Philippe Nozières
Philippe Nozières (1932 – 2022) était un physicien français de réputation internationale, qui a consacré l’essentiel de sa carrière à l’étude théorique de la matière condensée, et qui a apporté des contributions pionnières à la compréhension des systèmes comportant un grand nombre de particules en interaction.
Présentation
L’Académie des sciences l’a qualifié de « géant de la théorie des phénomènes collectifs en physique ». Il a reçu de nombreux prix, dont le prix Wolf de physique (1985), souvent considéré comme la récompense la plus prestigieuse dans ce domaine après le prix Nobel, et dont il fut le premier lauréat français.
La physique de la matière condensée est une branche de la physique qui s’est développée à partir des années 1930 en s’appuyant sur les concepts de la mécanique quantique formalisés peu auparavant. Son objectif est d’expliquer les propriétés des solides et des liquides à partir de celles des atomes qui les constituent. Prenons un volume de métal de 1 cm3 contenant de l’ordre de 10 puissance 23 atomes, : toute description précise d’un tel système macroscopique est impossible, même avec les ordinateurs actuels les plus puissants. De plus, dans un métal, les électrons des couches externes des atomes circulent librement et interagissent entre eux. Il faut donc recourir à des approximations et à des méthodes statistiques. C’est à la résolution de ce problème, appelé « problème à N-corps », que Philippe Nozières (avec le physicien américain David Pines) a apporté au début de sa carrière une contribution majeure et décisive, qui est devenue la base de notre compréhension quantitative des métaux. Il a étendu ces recherches aux liquides quantiques à très basses températures, tel l’hélium superfluide. Ces travaux se sont traduits par la publication d’un livre, Theory of quantum liquids, qui est devenu un classique.
L’œuvre scientifique de Philippe Nozières est considérable. Il apporte des contributions déterminantes à de nombreux autres sujets. Par exemple, en 1980, avec André Blandin, il donne une discussion complète du comportement des impuretés magnétiques dans un métal. Il travaille également sur le mouvement brownien (mouvement aléatoire d’une particule dans un liquide), la transition métal-isolant, l’origine du champ magnétique terrestre, la croissance cristalline, le frottement solide…, sujets qui ont d’importantes applications pratiques.

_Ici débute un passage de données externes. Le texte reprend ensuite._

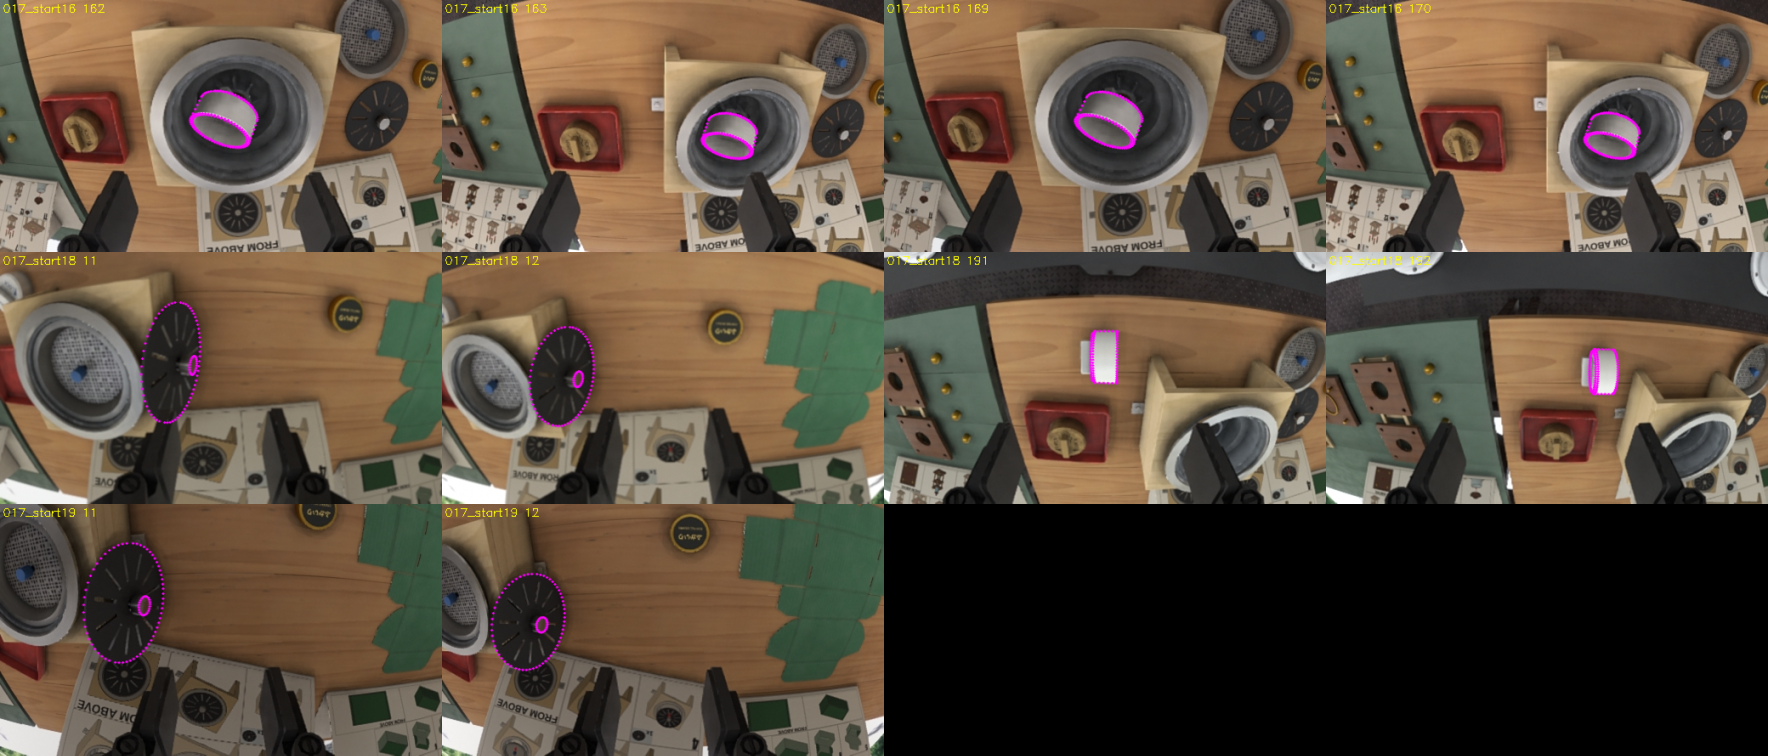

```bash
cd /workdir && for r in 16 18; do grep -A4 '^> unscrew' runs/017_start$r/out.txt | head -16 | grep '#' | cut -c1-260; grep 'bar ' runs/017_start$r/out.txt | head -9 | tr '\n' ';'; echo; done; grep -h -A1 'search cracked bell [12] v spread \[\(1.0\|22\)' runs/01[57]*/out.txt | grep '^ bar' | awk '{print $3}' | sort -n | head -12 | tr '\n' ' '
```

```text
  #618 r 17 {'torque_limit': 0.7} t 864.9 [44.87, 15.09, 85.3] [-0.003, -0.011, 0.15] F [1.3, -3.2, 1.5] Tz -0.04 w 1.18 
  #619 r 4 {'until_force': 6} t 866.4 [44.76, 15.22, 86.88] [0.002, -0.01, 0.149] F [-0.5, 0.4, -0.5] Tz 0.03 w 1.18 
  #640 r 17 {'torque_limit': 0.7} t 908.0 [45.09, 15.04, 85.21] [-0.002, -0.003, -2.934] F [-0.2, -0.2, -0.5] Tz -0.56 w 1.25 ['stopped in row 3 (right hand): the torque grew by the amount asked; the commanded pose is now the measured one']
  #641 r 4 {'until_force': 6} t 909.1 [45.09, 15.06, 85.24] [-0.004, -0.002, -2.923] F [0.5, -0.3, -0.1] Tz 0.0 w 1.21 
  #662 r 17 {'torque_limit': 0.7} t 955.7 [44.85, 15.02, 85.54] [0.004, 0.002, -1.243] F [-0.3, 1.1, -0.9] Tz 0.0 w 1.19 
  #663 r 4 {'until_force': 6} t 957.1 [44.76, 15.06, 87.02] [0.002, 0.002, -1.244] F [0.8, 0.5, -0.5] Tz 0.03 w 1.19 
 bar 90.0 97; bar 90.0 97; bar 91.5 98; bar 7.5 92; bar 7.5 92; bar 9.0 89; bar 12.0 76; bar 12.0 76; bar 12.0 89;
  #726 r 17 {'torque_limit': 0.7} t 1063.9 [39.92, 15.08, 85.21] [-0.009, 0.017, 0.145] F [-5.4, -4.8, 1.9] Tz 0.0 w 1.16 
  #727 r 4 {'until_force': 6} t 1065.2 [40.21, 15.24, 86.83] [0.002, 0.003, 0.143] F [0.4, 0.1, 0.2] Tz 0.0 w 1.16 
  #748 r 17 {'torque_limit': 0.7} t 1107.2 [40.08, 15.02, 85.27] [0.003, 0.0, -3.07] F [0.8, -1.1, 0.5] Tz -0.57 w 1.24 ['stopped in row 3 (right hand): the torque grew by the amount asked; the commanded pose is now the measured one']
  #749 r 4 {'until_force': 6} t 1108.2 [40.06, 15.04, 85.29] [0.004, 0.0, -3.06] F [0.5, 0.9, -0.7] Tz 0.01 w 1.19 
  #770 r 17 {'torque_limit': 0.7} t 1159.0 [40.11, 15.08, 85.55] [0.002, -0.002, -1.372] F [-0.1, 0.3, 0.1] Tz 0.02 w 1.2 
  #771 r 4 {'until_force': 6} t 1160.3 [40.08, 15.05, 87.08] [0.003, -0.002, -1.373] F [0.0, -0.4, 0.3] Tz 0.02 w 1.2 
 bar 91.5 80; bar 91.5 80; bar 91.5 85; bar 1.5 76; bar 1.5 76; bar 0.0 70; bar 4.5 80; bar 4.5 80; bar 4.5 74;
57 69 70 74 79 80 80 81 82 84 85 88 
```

Ancien élève de l’École normale supérieure, Philippe Nozières obtient l’agrégation de sciences physiques en 1955. Puis il part aux États-Unis à l’Université de Princeton, où il acquiert rapidement une réputation internationale. Il est nommé professeur à l’université de Paris, puis il s’établit en 1972 à l’Institut Laue-Langevin, un centre de recherche international situé à Grenoble. Il y dirige jusqu’en 2000 le groupe de physique théorique, où il attire un grand nombre de postdoctorants et de visiteurs scientifiques de toutes nationalités. Il entre à l’Académie des sciences en 1981 et à l’American Academy of Arts and Sciences en 1992. En 1983, il est nommé professeur au Collège de France, où il est titulaire de la chaire de physique statistique, une discipline qui « veut expliquer le comportement global de la matière…, établir un pont entre deux domaines apparemment disjoints [les physiques microscopique et macroscopique]. »
Philippe Nozières était animé de convictions fortes. Président de la Société Française de Physique en 1984, il constate que les chercheurs dans les différentes branches de la physique (optique, physique nucléaire, astrophysique, physique des solides…) ne communiquent plus guère entre eux et déclare : « [Cette spécialisation outrancière] est la négation même du métier de chercheur, dont la curiosité et l’imagination doivent toujours être en éveil… ».
Enfin, président du conseil d’administration des Éditions de Physique, il a joué un rôle clé dans la création en 1986 de la revue Europhysics Letters, fusion des journaux de lettres* français, italien et allemand.
*Une lettre est un article scientifique court portant sur un résultat récent et important qui doit être publié rapidement.